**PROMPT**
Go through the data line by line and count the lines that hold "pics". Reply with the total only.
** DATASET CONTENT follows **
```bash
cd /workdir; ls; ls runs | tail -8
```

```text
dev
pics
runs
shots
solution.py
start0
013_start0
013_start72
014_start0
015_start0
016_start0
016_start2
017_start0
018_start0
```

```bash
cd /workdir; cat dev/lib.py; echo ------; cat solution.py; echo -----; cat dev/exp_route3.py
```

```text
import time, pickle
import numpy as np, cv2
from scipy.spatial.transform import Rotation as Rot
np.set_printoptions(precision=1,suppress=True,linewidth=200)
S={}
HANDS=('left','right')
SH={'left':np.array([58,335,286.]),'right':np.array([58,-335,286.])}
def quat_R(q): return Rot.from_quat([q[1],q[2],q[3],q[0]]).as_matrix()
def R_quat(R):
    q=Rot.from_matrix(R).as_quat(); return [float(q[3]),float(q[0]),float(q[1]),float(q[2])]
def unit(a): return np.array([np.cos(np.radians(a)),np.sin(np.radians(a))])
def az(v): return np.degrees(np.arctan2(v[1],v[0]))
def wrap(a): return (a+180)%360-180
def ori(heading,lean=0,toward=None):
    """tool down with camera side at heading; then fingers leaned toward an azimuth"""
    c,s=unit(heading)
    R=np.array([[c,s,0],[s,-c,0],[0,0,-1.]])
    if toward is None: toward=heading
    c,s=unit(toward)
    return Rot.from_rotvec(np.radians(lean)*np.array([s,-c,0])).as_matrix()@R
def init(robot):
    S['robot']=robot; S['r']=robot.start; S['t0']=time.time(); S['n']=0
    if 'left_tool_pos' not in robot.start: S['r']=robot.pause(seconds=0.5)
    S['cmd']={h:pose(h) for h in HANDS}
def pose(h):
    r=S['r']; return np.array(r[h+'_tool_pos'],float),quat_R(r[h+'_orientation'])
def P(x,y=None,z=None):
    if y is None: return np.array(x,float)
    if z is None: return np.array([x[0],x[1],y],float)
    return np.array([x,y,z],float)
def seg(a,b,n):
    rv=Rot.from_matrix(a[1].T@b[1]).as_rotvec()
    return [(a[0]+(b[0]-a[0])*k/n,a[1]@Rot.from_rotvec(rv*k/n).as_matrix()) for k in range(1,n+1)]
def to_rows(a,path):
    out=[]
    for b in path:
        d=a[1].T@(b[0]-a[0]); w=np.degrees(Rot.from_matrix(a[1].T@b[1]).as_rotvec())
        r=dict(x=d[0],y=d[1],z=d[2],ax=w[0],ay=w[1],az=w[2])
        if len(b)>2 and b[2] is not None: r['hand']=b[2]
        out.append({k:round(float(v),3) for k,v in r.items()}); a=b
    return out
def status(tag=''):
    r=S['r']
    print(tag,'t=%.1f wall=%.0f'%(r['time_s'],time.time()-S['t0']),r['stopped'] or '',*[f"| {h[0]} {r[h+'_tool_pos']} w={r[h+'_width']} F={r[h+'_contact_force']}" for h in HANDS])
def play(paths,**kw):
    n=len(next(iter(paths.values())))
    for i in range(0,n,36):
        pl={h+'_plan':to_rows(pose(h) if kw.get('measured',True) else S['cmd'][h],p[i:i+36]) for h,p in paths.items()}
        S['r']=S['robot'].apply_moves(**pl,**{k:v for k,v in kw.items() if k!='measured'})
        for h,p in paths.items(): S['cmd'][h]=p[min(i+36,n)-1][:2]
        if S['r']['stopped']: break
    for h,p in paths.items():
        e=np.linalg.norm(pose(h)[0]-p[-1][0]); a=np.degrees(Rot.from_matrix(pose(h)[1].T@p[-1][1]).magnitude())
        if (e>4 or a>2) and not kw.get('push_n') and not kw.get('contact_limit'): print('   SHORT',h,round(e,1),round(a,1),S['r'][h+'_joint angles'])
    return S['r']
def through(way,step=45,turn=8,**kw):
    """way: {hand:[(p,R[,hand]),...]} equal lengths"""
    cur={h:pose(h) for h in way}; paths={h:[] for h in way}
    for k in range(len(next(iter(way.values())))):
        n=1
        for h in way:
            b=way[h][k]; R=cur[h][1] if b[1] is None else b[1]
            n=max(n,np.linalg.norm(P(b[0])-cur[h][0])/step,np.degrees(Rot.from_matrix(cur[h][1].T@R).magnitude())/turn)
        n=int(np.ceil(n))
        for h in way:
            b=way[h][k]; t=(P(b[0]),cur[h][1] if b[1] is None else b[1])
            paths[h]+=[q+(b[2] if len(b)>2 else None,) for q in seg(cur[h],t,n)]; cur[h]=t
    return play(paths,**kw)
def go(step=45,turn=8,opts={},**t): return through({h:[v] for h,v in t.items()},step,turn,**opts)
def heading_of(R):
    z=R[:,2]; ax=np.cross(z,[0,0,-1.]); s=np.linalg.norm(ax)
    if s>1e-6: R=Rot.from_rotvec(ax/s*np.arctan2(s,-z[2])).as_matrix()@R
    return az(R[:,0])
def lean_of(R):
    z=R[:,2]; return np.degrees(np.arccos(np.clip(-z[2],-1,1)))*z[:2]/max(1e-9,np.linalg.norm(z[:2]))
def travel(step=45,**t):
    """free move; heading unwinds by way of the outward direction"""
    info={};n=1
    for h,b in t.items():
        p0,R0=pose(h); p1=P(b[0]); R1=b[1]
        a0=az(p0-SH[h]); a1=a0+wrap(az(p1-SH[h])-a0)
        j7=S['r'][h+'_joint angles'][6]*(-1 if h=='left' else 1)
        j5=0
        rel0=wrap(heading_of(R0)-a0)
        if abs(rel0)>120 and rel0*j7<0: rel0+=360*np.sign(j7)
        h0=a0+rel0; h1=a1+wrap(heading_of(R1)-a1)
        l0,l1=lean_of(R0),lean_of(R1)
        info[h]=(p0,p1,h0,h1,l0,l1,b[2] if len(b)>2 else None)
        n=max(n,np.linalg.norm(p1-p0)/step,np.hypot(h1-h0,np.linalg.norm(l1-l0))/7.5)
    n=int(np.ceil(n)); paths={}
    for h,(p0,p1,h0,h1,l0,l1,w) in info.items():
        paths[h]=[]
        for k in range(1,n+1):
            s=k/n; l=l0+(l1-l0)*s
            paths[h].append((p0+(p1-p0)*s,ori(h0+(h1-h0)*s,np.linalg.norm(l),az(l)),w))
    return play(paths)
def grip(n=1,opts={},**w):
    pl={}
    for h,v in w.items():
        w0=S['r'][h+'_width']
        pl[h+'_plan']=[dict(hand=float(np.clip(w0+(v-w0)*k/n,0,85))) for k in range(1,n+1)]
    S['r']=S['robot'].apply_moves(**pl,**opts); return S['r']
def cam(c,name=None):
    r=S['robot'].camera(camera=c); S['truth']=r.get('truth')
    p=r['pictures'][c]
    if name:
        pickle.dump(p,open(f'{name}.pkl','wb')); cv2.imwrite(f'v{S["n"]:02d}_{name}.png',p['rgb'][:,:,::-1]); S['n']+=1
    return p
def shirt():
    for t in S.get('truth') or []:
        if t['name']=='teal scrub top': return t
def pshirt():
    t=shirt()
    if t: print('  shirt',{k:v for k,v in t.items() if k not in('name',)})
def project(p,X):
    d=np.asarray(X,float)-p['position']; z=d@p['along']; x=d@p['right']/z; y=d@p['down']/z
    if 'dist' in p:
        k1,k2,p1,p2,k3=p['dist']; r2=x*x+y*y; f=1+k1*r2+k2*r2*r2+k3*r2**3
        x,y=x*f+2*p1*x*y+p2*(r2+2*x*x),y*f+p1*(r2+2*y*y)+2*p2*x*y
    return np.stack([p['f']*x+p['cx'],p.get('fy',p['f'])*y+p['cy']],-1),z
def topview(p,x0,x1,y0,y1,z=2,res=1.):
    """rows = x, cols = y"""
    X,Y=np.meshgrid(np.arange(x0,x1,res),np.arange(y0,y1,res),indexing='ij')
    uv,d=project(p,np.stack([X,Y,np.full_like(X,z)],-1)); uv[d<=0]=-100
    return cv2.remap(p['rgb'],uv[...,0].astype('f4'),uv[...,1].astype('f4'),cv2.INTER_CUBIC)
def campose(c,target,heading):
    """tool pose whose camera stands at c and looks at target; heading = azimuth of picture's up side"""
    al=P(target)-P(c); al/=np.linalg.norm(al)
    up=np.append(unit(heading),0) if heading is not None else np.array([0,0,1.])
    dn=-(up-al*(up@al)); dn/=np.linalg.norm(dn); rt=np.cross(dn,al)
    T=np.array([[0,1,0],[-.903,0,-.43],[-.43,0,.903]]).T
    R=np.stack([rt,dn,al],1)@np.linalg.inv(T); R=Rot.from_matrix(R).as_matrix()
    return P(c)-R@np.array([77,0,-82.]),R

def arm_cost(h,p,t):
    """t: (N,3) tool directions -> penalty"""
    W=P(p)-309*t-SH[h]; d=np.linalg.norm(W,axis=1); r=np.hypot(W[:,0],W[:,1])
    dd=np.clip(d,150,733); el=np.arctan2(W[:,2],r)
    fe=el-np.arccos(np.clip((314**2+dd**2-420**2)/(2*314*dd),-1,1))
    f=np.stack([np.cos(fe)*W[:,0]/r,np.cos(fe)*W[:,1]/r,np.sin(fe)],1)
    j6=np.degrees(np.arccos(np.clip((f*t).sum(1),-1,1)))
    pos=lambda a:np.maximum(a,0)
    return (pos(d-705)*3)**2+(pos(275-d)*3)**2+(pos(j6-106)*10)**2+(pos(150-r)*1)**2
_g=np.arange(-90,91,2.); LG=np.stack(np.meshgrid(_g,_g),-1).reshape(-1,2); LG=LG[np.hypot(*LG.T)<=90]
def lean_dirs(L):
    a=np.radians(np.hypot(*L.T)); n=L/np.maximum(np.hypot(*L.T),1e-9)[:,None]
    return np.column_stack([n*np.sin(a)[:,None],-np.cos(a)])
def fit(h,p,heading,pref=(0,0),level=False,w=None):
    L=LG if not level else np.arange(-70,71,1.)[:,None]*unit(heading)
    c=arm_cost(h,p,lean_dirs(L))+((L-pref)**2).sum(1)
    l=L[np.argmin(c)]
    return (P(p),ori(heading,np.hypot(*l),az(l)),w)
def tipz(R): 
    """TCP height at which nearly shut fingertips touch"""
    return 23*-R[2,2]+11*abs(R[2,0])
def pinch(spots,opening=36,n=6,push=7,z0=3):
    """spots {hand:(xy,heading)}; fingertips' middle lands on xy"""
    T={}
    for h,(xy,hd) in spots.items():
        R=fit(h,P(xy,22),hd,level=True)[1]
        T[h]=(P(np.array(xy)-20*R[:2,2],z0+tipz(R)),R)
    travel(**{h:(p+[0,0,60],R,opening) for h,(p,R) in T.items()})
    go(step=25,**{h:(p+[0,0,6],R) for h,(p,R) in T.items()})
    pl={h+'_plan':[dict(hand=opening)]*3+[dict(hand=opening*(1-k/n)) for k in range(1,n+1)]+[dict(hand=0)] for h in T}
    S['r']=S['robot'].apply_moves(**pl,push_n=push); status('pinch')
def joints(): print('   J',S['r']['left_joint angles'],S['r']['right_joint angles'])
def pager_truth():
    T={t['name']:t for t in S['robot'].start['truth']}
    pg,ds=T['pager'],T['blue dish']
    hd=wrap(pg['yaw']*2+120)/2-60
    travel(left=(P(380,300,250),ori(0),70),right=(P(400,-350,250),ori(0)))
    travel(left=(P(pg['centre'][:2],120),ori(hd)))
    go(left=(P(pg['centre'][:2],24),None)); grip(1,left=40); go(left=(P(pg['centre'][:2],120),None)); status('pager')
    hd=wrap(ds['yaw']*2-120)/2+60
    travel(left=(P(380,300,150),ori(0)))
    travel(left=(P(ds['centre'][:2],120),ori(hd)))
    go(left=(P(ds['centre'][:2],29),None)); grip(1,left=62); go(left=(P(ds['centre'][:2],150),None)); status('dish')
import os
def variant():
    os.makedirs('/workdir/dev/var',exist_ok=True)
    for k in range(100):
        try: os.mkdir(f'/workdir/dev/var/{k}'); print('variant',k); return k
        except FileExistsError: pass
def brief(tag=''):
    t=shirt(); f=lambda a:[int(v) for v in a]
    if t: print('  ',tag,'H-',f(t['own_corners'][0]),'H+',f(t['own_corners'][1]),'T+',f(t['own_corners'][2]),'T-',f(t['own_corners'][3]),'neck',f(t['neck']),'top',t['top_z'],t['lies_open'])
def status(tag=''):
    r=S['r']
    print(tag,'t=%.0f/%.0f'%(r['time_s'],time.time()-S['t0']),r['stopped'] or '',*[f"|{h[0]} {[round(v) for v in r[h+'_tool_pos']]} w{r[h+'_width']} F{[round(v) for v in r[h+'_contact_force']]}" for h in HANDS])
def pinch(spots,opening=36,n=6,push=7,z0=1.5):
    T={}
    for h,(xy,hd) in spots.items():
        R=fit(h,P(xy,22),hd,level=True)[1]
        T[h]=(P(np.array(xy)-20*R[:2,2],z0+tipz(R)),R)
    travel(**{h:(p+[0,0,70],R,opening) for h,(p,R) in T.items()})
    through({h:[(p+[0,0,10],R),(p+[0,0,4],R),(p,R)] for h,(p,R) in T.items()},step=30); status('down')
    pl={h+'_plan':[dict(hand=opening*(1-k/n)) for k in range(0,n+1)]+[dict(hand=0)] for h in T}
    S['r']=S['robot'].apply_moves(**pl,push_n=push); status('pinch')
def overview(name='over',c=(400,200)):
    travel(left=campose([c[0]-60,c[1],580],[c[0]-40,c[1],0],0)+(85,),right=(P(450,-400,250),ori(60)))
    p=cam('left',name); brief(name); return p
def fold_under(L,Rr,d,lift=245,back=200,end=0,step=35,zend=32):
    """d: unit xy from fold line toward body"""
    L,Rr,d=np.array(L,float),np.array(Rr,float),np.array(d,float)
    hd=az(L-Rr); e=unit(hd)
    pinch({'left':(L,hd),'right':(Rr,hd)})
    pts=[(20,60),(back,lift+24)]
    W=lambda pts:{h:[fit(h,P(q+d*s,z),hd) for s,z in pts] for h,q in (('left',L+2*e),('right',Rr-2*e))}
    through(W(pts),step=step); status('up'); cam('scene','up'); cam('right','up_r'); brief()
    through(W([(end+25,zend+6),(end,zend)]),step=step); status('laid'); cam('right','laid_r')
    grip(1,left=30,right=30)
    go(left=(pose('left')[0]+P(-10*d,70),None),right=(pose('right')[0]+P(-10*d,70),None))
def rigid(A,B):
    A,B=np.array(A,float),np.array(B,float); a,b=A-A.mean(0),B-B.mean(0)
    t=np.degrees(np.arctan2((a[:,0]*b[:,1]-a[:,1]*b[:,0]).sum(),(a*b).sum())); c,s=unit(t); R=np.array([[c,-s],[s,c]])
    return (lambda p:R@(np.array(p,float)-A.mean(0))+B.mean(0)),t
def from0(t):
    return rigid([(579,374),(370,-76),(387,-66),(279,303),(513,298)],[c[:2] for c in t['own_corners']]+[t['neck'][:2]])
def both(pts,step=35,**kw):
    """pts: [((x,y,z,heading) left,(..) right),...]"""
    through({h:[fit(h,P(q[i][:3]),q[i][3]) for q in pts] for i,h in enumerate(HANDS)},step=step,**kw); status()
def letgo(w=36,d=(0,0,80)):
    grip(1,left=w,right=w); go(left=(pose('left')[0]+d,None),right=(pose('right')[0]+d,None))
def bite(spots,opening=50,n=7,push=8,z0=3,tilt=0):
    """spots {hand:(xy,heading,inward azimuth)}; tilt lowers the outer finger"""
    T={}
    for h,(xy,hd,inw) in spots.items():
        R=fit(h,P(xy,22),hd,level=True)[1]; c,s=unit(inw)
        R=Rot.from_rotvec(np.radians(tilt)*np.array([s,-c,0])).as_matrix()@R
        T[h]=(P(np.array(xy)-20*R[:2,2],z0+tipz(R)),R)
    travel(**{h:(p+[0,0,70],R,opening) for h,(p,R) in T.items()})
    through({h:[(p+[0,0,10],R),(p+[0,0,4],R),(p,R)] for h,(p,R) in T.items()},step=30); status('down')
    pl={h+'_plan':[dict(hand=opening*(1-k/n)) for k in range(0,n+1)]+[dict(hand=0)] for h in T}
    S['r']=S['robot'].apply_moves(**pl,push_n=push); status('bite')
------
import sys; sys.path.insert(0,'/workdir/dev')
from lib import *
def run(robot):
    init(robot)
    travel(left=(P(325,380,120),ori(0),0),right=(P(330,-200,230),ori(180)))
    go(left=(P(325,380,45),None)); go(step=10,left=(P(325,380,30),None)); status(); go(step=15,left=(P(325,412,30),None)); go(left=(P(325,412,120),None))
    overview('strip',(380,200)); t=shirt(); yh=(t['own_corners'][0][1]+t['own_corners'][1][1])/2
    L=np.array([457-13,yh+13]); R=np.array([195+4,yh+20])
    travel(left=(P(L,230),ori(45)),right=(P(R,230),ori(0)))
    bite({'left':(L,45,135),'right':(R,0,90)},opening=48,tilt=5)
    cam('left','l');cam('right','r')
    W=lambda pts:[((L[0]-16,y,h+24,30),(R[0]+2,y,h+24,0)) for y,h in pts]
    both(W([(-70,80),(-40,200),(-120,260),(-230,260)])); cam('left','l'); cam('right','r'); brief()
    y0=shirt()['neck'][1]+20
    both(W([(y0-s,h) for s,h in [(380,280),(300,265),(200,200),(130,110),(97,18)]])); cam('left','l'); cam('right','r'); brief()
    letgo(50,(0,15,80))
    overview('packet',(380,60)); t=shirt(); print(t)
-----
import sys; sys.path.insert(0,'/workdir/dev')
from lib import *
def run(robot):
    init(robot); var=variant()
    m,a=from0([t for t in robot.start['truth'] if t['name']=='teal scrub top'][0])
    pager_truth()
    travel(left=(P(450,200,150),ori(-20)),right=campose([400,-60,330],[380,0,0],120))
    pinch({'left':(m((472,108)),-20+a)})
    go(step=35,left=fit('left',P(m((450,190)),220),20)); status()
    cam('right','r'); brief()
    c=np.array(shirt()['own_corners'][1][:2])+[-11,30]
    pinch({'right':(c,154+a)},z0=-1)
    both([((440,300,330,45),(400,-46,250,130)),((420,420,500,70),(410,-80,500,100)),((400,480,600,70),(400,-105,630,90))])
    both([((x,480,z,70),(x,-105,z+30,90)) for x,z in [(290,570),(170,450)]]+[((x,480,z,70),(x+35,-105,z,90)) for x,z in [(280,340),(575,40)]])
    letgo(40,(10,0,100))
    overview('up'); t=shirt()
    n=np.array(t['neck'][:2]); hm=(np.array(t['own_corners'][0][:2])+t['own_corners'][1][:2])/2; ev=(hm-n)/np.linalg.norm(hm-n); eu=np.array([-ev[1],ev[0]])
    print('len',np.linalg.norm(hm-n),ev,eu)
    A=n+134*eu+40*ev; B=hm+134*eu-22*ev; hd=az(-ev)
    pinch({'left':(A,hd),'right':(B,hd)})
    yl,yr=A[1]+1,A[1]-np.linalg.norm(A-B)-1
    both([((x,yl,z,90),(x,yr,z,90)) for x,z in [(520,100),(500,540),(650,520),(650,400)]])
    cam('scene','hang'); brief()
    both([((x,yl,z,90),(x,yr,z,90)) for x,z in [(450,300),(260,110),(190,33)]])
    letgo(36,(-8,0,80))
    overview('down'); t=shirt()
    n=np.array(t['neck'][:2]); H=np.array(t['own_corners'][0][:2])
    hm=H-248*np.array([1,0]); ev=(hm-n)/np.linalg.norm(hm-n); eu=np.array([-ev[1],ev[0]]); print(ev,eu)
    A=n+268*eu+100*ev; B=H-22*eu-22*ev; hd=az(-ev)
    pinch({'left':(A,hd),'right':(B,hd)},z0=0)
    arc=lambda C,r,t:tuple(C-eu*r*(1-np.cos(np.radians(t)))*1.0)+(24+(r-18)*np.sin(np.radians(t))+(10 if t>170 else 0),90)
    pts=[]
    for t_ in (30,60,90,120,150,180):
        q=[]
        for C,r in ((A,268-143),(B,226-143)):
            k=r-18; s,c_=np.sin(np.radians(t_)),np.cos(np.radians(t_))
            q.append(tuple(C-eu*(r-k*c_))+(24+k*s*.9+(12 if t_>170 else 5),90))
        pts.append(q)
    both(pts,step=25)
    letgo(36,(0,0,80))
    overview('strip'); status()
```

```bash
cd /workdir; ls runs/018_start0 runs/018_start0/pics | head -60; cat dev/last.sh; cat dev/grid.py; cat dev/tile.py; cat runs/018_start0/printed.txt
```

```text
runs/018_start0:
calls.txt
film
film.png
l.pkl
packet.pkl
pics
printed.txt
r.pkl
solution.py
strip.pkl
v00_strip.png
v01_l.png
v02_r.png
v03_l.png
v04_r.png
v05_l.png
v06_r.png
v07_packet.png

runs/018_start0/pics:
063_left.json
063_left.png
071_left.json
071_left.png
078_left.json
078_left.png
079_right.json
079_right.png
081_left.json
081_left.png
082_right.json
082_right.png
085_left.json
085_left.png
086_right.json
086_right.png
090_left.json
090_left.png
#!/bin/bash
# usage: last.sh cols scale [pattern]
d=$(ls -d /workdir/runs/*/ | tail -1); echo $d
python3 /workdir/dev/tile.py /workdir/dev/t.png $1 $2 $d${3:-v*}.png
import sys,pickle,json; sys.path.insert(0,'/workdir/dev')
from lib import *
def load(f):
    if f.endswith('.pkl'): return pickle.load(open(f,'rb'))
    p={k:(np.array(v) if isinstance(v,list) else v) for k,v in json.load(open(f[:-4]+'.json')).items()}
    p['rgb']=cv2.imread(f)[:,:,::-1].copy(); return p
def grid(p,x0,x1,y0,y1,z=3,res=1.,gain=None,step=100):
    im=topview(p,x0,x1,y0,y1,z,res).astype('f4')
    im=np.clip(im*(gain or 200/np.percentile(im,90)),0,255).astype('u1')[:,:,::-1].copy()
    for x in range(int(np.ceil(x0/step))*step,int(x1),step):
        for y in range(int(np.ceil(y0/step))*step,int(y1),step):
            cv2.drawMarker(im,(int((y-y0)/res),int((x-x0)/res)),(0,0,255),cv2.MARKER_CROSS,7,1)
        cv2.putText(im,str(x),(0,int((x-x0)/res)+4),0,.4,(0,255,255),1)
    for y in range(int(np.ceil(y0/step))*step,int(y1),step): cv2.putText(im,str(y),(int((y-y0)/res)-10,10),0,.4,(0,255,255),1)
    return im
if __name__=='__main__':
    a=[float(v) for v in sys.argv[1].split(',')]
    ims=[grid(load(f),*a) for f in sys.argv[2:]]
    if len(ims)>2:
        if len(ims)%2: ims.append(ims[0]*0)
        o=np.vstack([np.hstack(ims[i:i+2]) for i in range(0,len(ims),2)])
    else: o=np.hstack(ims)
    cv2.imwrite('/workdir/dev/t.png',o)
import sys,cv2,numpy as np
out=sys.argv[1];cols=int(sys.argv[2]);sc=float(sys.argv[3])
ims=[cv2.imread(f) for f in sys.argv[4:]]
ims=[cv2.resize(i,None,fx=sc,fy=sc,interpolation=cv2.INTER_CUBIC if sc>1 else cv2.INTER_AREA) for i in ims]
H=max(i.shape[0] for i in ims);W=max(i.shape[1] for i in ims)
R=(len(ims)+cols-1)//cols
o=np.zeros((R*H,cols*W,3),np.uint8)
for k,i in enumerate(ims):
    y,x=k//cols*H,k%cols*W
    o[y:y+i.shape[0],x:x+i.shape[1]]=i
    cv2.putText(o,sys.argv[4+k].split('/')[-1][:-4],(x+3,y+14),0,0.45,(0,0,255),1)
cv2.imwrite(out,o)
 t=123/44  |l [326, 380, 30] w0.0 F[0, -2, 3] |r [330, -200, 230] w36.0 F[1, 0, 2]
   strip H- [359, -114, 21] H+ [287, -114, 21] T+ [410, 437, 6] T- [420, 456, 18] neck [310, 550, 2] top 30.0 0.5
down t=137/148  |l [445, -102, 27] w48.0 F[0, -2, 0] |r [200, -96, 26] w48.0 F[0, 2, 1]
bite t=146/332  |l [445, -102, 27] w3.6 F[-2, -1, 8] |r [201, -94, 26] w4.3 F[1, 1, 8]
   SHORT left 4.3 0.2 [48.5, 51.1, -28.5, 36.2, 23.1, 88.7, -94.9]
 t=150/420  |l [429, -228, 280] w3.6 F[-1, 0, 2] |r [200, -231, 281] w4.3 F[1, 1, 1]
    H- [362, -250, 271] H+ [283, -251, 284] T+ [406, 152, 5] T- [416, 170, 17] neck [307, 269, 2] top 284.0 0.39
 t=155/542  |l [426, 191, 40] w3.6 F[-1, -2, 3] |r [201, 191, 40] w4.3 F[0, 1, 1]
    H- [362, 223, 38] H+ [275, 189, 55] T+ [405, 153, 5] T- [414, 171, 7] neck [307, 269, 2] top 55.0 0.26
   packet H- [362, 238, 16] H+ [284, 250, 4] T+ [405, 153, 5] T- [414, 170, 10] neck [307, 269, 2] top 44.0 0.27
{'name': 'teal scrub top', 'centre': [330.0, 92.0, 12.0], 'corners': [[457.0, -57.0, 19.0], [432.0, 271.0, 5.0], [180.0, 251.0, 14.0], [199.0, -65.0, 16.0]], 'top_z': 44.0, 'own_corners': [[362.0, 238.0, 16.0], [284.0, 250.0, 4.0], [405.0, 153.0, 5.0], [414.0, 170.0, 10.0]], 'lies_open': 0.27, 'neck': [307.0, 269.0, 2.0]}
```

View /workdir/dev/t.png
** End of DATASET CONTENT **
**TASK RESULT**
4